We can distinguish static capacities (showing the capacity at a certain fixed moment) and dynamic capacities (showing the capacity evolution in time). The user can compare distinct scenarios for static capacities by displaying several of them on the same graph.

Static Capacities appear on 2 graphs:

  • number of departures per number of arrivals
  • number of departures per percentage of
    arrivals (pa)

E.g.: on the first graph, the blue curve shows that, when we have 81 arrivals, we can’t have any departure. On the second graph, when 25 % of the movements are arrivals, then we have 57 movements.

 Dynamic Capacity graphs display optionally
  •  the traffic (demand) statistics
    • for arrivals
    • for departures
    • in total
  • the capacity
    • for arrivals
    • for departures
    • in total
The time appears on the x-axis. The same x are used for all curves. The y-axis is used for the mvts/time unit, either for the demand, or for the theoretical capacity.

The user can build a correspondence between Meteo analysis results (output of Metstat) and theoretical capacities and then visualize the impact of weather on capacity in a graph. This is done through the following steps:

  • a correspondence table is built with 2 columns filled in with the selected Metstat output
    • the RVR (Runway Visual Range) conditions, defining the considered visibility on the runway
    • the corresponding percentage of runway usability, percentage of the cases where the RVR applies.
  • the user may complete that correspondence table by selecting an AirsideCap scenario for each line (i.e. for each RVR). The 2 other columns are then automatically filled in with the data of this scenario.
    • the radar separation used in that scenario
    • the average value of the theoretical capacity computed for that scenario
  • A graph is built showing the capacity against the runway usability.

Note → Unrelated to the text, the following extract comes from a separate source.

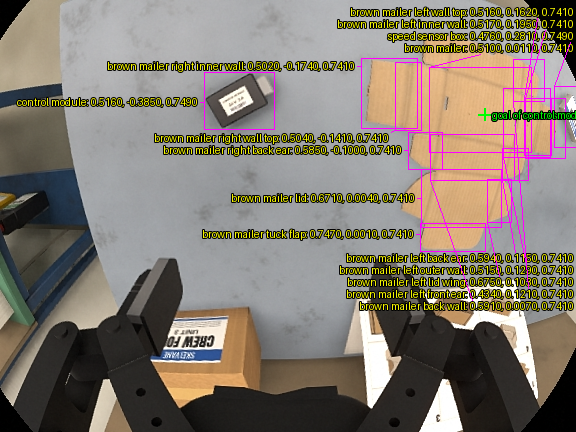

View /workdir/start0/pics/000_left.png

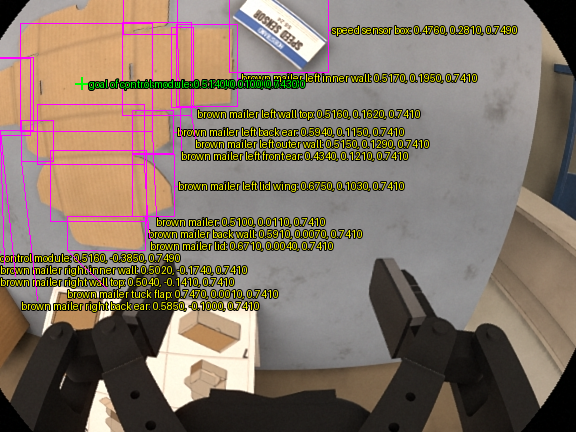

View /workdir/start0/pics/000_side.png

E.g.: in 80% of the cases (corresponding to RVR > 850m), the capacity reaches 45 nb of movements. In the next 5% of the cases (corresponding to RVR between 500m and 850m), the capacity falls to 29.

A forecast scenario gives predictions on the annual number of movements for an airport.

The numbers in bold in the forecast table are the baseline for the annual predictions. It is the begin of the corresponding line in the graph. The user enters the data via the “edit” button, either manually or by uploading a csv local file.

Another graph, very similar, is displayed for the planning profile where the user can see at the same time these forecasts and actual annual capacities (see black line in the graph here below).